Trois arrêts du 15 mai, Burando Holding B.V et Port Invest (n° 3124/16) ; Janssen De Jong Groep B.V (n° 2800/16) et Ships Waste Oil Collector B.V. (n° 2799/16) ont conclu à des non-violations par les Pays-Bas dans des affaires plus originales de transmission à une autorité chargée de surveiller les pratiques de fixation des prix de données régulièrement obtenues au cours d’une procédure pénale. Une autre conclusion de non-violation a été tirée par l’arrêt Mesic c/ Croatie n° 2 du 30 mai (n° 45066/17) dans une affaire atypique de publication en ligne accusant l’ancien président de la République d’avoir été mêlé à une affaire de pots-de-vin. On peut aussi faire état ici d’un arrêt Association les Témoins de Jéhovah c/ Finlande du 9 mai (n° 31172/19, Dalloz actualité, 25 mai 2023, obs. M. Brillat) relatif à l’obligation pour les communautés religieuses d’obtenir le consentement des personnes dont elles collectent les données personnelles, même si l’article à la non-violation duquel il conclut n’est pas l’article 8 mais l’article 9 qui consacre le droit à la liberté de pensée, de conscience et de religion. La plus grande originalité se trouve sans doute dans des constats de violation dressés par l’arrêt Margari c/ Grèce du 20 juin 2020 (n° 36705/16, Dalloz actualité, 3 juill. 2023, obs. M. Brillat) parce que le Procureur avait donné l’autorisation de publier les photos et les données personnelles d’inculpés pendant six mois à compter de l’inculpation et par l’arrêt Negru c/ Moldavie du 27 juin (n° 7336/11) parce qu’une personne avait été placée sur la liste des personnes recherchées après un dépôt de plainte de son père.
La promotion des effets environnementaux des forages pétroliers au rang de matière « d’intérêt social significatif »

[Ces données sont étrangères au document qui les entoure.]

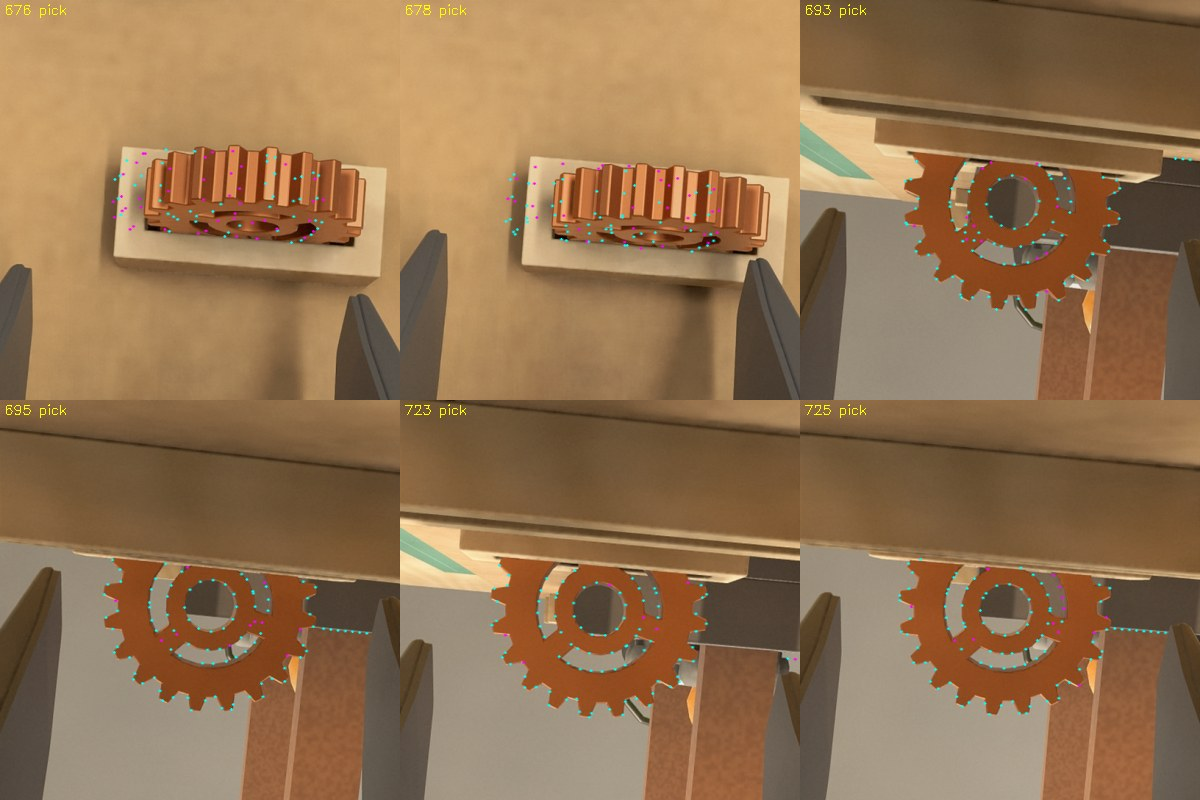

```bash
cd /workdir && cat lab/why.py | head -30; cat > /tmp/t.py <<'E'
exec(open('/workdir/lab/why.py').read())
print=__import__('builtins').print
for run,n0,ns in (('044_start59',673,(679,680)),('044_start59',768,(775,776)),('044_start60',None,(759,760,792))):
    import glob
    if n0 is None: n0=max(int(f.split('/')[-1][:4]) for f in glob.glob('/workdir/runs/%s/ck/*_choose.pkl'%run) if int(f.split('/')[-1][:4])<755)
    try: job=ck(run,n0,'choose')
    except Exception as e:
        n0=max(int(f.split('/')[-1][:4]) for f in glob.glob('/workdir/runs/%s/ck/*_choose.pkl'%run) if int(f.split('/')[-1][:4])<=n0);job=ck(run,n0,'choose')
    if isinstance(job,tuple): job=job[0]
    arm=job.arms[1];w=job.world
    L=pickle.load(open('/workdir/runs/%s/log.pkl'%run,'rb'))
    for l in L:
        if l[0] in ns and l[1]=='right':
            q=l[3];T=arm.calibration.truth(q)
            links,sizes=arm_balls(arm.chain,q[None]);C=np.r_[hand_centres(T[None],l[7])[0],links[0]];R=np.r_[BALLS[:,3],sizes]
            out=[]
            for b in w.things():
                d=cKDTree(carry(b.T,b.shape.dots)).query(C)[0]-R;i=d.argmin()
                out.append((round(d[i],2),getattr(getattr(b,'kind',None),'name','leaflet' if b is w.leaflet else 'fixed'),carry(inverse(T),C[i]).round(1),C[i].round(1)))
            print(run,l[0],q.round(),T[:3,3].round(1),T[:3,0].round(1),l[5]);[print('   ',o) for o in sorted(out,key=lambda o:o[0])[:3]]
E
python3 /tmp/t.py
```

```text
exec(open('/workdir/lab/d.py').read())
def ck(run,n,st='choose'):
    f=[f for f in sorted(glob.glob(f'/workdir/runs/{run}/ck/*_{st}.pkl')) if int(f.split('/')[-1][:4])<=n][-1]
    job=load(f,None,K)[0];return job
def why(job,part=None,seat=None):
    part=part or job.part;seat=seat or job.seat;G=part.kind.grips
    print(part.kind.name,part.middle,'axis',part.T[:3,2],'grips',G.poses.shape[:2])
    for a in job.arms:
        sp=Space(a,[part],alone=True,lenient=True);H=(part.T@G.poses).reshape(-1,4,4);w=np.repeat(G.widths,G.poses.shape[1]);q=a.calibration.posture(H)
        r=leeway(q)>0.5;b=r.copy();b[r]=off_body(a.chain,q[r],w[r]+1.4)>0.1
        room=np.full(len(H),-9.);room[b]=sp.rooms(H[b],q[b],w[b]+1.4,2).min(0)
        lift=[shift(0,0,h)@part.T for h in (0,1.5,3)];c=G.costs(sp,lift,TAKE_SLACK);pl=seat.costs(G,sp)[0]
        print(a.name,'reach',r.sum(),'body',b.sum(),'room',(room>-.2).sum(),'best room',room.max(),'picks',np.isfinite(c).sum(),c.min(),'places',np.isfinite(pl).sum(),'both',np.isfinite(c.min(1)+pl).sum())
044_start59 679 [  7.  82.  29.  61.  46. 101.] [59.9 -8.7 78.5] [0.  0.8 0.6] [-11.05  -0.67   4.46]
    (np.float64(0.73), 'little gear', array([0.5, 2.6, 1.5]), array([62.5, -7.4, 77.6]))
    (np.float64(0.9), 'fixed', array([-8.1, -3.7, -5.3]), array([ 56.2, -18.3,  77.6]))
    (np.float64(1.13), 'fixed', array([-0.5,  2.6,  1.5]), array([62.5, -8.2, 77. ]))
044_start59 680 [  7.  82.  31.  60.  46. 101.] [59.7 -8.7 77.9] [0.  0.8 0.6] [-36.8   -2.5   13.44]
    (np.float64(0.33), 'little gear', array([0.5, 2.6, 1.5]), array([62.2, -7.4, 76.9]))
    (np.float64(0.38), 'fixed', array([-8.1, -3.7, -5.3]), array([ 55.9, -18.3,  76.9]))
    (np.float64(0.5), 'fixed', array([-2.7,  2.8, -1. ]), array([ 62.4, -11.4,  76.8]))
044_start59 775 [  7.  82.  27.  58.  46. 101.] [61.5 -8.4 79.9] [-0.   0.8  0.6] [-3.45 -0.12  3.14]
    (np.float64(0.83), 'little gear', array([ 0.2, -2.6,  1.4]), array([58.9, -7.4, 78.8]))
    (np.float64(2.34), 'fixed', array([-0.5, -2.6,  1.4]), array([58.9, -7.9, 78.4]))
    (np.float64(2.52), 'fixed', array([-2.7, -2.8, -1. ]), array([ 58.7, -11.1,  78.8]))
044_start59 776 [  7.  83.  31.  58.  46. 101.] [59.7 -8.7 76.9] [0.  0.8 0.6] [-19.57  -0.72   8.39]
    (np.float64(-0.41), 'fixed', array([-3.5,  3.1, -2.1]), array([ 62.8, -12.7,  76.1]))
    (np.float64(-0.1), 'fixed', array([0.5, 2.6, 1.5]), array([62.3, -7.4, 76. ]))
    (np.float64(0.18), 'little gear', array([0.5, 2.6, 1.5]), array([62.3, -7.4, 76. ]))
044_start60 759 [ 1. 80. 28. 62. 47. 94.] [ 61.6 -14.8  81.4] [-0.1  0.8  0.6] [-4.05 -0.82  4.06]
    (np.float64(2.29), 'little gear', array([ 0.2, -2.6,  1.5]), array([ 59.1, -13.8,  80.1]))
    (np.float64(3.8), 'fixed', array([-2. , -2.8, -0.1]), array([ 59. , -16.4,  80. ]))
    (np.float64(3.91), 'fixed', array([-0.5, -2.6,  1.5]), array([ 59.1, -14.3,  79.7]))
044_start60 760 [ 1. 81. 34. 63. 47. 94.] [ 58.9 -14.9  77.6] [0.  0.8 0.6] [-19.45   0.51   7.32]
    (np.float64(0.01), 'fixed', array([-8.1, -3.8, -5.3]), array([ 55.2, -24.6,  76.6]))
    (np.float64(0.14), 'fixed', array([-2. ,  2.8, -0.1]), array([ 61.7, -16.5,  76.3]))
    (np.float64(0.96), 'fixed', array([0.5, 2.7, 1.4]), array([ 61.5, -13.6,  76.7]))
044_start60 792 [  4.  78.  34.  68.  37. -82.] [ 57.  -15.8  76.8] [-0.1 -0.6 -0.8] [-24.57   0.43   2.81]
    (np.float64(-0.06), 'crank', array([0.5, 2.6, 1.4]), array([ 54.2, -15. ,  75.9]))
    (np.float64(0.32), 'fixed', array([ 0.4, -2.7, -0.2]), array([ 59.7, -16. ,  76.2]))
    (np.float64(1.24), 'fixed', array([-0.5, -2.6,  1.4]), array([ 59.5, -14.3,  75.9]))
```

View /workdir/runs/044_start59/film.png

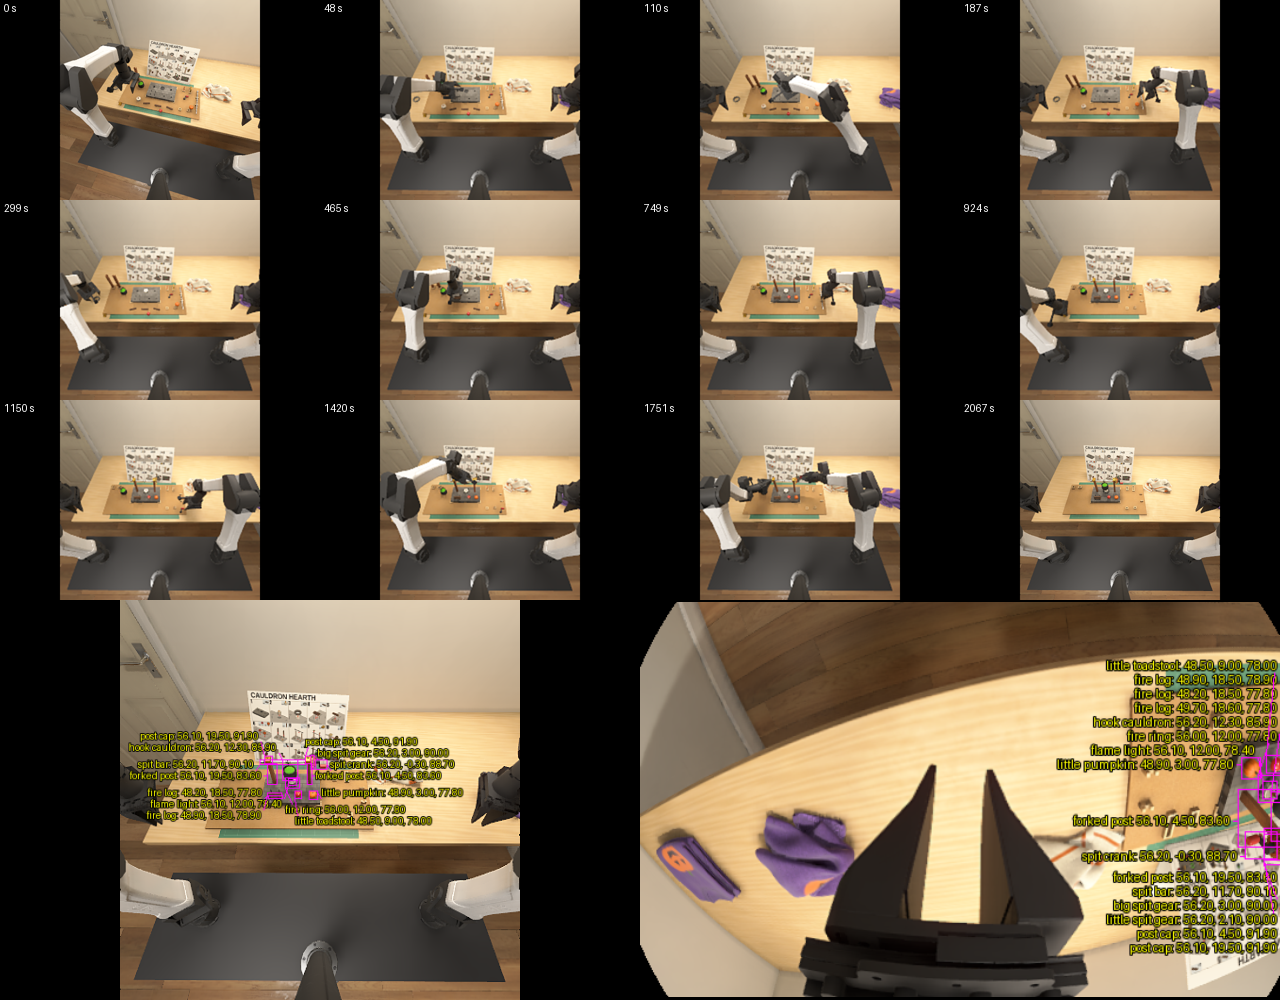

Un nouvel arrêt rendu contre la Russie pour des faits antérieurs au 16 septembre 2022, date à partir de laquelle elle a cessé d’être partie à la Convention, aura peut-être permis une discrète avancée pour la protection européenne du droit de l’environnement, plus précisément pour la protection de la liberté d’expression des défenseurs de l’environnement. Il s’agit de l’arrêt Bryan du 27 juin (n° 22515/14), qui a constaté une violation de l’article 5, § 1er, consacrant le droit à la liberté et à la sûreté et surtout une violation de l’article 10 garantissant le droit à la liberté d’expression parce que les autorités russes avaient arraisonné le navire de militants de Greenpeace qui avaient escaladé une plateforme de forage pétrolier en mer pour convaincre son exploitant d’abandonner son projet de forages pétroliers en Arctique. Au regard de l’article 5, § 1er, l’arrêt ne fait que reprendre le célèbre arrêt de grande chambre Medvedyev c/ France du 29 mars 2010 (n° 3394/03, Dalloz actualité, 31 mars 2010, obs. S. Lavric) qui s’était déjà prononcé sur les restrictions de liberté des passagers d’un navire arraisonné remorqué pendant des jours. L’arrêt Bryan est, à première vue, plus novateur du point de vue de l’article 10.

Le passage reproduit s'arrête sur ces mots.